Monday, Jul. 01, 1991
Bringing Back Storytelling
By Richard Zoglin
Jack Nicholson's best performance in the past five years? With all due respect to Batman and The Witches of Eastwick, it just may be a half-hour stint Nicholson did for, of all things, a children's video. He is narrator of The Elephant's Child, an adaptation of Rudyard Kipling's whimsical story about how the elephant got its trunk. Backed by the music of Bobby McFerrin, Nicholson gives a droll, spirited reading, wrapping his tongue around Kipling's sensuous words -- "the great, gray-green, greasy Lim-po-po River" -- like a gourmet savoring oysters.
By the same token, it would be hard to imagine a funnier, better modulated comic performance from Robin Williams than the Babel of Slavic accents he brings to a Russian folktale called The Fool and the Flying Ship. Or a more touching turn by Sigourney Weaver than her reading of the pensive Japanese story Peachboy. Or a sprightlier showcase for Michael Palin's Pythonesque versatility than his rendition of Jack and the Beanstalk.
Star power has come to children's video. More important, so has the lost art of storytelling. Credit goes to a small Connecticut company called Rabbit Ears Productions, which for six years has been assembling a library of children's literature on video. Each story is illustrated by a top-flight artist, scored by a noted composer (Ry Cooder, Herbie Hancock) and narrated by a moonlighting Hollywood actor.

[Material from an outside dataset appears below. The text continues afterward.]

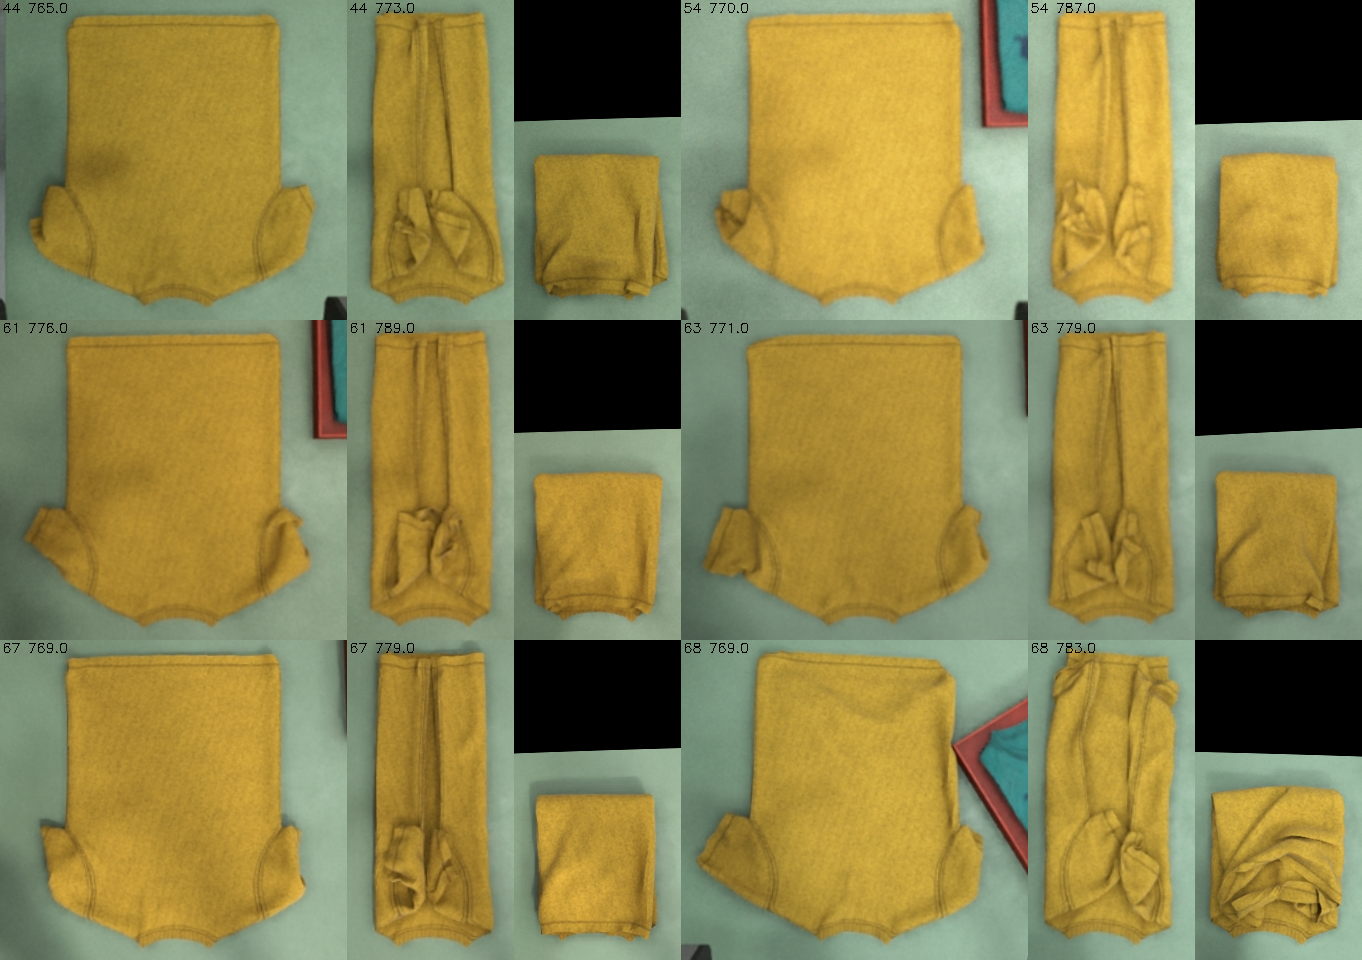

For kids brought up on frenetic Saturday-morning animation, these half-hour videos are leisurely paced and look comparatively low-tech. Visually, they are little more than still pictures strung together in a technique known, rather generously, as dissolve animation. Sales have been moderate (cost: $9.95 or $14.95 a tape), but titles are multiplying rapidly. Following its initial series of 18 storybook classics (Thumbelina, read by Kelly McGillis; The Emperor's New Clothes, with John Gielgud), the company has just launched a new collection of folktales from around the world, featuring stars like Denzel Washington and Max von Sydow. Also in the works: legendary American tales and Bible stories. The videos are being run on the Showtime cable network, and Raul Julia is recording them in Spanish.
The success of Rabbit Ears has a fairy-tale quality of its own. The company is the brainchild of Mark Sottnick, 46, a former high school science teacher from Philadelphia, who began making children's films in the early '80s. In 1985 he and his partner (and now wife) Doris Wilhousky produced a TV version of one of their favorite children's stories, The Velveteen Rabbit. They managed to persuade Meryl Streep -- the "friend of a friend" -- to read the narration. The tape won a passel of awards and set Rabbit Ears hopping. In the past year the staff has grown from four to 18, straining the capacity of the two-story barn-wood building in Westport, Conn., that serves as a homey headquarters.
Sottnick is quick to admit that because of the low action level and sophisticated content of Rabbit Ears tapes, "they're not going to be every kid's cup of tea." But he adds, "I think the stories should be what every parent strives for: not to sell kids short." In an age of Smurfs, Urkels and Ninja Turtles, that should be music to parents' ears.